Slashed tech debt by reengineering a data modeling workflow

Several product teams were building complex, interrelated data models to power both the product UI and a new generation of AI agents at a Fortune 500 company. The agents depended on that data model content — names and descriptions for hundreds of fields — to understand customer data and act on it. But the existing workflow gave data model content only a brief review window. That wasn’t enough time for the iterative, cross-functional work that clear, AI-ready content requires. I redesigned the review workflow so we could vet the content without putting the release date at risk. The result was a 15% ongoing cut in technical debt and rework, freeing the team to pull more from the backlog.

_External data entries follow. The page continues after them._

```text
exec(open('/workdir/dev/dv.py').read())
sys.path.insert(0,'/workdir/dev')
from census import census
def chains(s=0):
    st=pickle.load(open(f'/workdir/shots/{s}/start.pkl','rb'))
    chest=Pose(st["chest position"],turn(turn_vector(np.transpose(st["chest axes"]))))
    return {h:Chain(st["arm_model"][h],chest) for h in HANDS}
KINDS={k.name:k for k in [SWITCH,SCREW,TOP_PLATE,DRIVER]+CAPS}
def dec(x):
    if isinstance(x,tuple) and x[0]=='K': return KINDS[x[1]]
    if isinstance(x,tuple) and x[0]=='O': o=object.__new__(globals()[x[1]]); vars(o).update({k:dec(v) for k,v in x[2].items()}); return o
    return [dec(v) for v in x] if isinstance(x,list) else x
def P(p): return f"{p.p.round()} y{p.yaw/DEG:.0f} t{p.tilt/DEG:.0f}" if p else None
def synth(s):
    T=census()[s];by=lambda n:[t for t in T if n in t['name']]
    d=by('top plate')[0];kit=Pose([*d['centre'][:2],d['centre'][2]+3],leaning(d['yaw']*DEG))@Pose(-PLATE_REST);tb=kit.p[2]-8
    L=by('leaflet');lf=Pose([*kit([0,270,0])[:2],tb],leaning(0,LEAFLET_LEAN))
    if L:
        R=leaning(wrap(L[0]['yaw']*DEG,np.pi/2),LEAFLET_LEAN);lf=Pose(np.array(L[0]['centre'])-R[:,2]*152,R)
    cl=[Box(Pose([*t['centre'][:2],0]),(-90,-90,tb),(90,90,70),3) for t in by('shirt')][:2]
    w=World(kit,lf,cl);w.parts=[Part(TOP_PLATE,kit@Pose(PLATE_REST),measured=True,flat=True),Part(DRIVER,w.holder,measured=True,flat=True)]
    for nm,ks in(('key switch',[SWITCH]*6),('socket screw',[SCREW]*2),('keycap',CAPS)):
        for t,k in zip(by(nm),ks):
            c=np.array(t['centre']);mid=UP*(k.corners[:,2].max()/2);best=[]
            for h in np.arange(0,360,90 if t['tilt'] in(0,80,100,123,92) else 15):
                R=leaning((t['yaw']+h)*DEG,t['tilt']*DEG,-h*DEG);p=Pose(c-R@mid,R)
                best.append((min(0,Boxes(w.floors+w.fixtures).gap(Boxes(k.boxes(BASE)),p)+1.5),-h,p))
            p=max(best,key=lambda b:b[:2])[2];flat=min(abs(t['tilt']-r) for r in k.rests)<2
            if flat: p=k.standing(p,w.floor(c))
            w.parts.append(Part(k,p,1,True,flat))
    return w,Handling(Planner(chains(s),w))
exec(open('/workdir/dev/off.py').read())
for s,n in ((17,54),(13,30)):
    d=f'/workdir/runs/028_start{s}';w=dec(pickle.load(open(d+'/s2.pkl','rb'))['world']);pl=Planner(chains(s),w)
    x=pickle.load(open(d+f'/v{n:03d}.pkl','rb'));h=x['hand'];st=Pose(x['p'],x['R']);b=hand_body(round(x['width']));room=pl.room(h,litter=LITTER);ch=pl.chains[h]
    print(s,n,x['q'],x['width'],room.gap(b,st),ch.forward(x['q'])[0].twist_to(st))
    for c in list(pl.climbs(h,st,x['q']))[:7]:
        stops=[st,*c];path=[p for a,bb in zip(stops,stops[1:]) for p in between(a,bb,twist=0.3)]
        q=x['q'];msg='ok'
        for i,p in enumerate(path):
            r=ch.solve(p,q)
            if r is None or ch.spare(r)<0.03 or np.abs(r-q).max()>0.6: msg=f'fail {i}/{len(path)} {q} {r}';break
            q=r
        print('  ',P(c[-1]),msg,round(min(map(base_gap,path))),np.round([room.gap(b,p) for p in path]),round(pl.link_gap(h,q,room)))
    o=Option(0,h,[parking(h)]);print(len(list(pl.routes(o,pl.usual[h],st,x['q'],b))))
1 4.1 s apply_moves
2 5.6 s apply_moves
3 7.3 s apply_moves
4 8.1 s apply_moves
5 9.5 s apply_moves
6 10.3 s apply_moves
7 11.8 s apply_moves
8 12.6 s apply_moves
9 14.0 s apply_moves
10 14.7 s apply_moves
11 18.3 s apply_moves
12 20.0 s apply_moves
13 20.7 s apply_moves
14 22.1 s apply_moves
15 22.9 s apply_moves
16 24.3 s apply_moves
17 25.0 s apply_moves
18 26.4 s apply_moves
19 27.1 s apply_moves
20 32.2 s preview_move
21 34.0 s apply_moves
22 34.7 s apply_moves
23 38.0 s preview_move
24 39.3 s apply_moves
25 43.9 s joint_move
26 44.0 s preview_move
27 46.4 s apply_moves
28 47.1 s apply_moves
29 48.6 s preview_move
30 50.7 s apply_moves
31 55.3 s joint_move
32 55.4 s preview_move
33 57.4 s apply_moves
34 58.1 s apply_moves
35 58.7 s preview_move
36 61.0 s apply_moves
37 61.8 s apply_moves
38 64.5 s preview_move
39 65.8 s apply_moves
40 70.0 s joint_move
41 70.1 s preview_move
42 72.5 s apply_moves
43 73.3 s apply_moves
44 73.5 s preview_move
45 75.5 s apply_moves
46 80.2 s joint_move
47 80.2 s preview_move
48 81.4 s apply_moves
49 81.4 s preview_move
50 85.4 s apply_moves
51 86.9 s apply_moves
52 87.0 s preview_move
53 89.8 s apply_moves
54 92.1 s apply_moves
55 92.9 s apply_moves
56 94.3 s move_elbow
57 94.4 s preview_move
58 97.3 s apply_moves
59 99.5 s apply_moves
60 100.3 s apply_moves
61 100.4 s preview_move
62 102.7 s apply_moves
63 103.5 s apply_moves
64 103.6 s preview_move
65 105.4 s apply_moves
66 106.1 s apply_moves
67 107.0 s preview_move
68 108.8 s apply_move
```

UX writing & content strategy
Workflow & standards design

Results

15%

Ongoing tech debt reduction

The situation

Data models were getting larger and more complex 

The company’s data models were growing in size and complexity as teams added agents to their roadmaps. 

The challenge

The current workflow was a bottleneck 

I had been the technical writer for many product teams, and data model content review was typically treated as a superficial cleanup pass. Now, with AI agents drawing context directly from larger models, the stakes of getting field names and descriptions right had quietly gone up — but the workflow hadn’t caught up.

The release deadline couldn’t slip, but the planned 3-day review window wasn’t enough time to assess a large data model, collaborate on review, and finalize the data model content. 

I needed to work with engineering to redesign the content review workflow so there would be time for iterative review and collaboration.

“Cate impressed me not only with what she produced but the process by which she produced it. Never did I feel more secure that the needs of my team were being met than when I was working with Cate.”

Lead Member of Technical Staff, Fortune 500 Company

My approach

1. I asked for earlier, staggered delivery

Instead of waiting for a single handoff near the deadline, I asked engineering to flag objects as soon as they were modeled — weeks earlier. That way, I could deliver final content in parallel with development, across sprints, instead of in a single crunch at the end.

2. I built a simple visual system to track progress

To drive content review and make the process more transparent, I inserted color-coded columns into the model template. The colors showed progress toward final content at a glance. I left the original columns alone, as a record of engineering’s starting names. 

3. I rolled out the new workflow and iterated

I walked the team through the redesigned workflow, addressed questions, and implemented a few requested tweaks to the template.

Planned fields in a data model

Two rows in a spreadsheet showing planned fields in a data model, with column headers indicating draft or approval. In first row, "Approved" cells have green background: API name draft is Id. API name approved is UserId. Description draft is Id for the user. Description approved is The user's login ID. Must be formatted as an email address. In second row, "Approved" cells have yellow background: API name draft is Type. API name approved is UserRole. Description draft is The type of user. Description approved is The permission level assigned to the user: owner, admin, member, or viewer.

API names and descriptions for two fields on an object. Yellow indicates review is still in progress.

More ways to improve the process

I always look for opportunities to use technologies to automate and streamline workflows. 

In the context of data modeling workflow in particular, I would look at using AI to help gather context from code and to track and prioritize field reviews across data models.

To judge what made the content clear, I’d keep a human in the loop.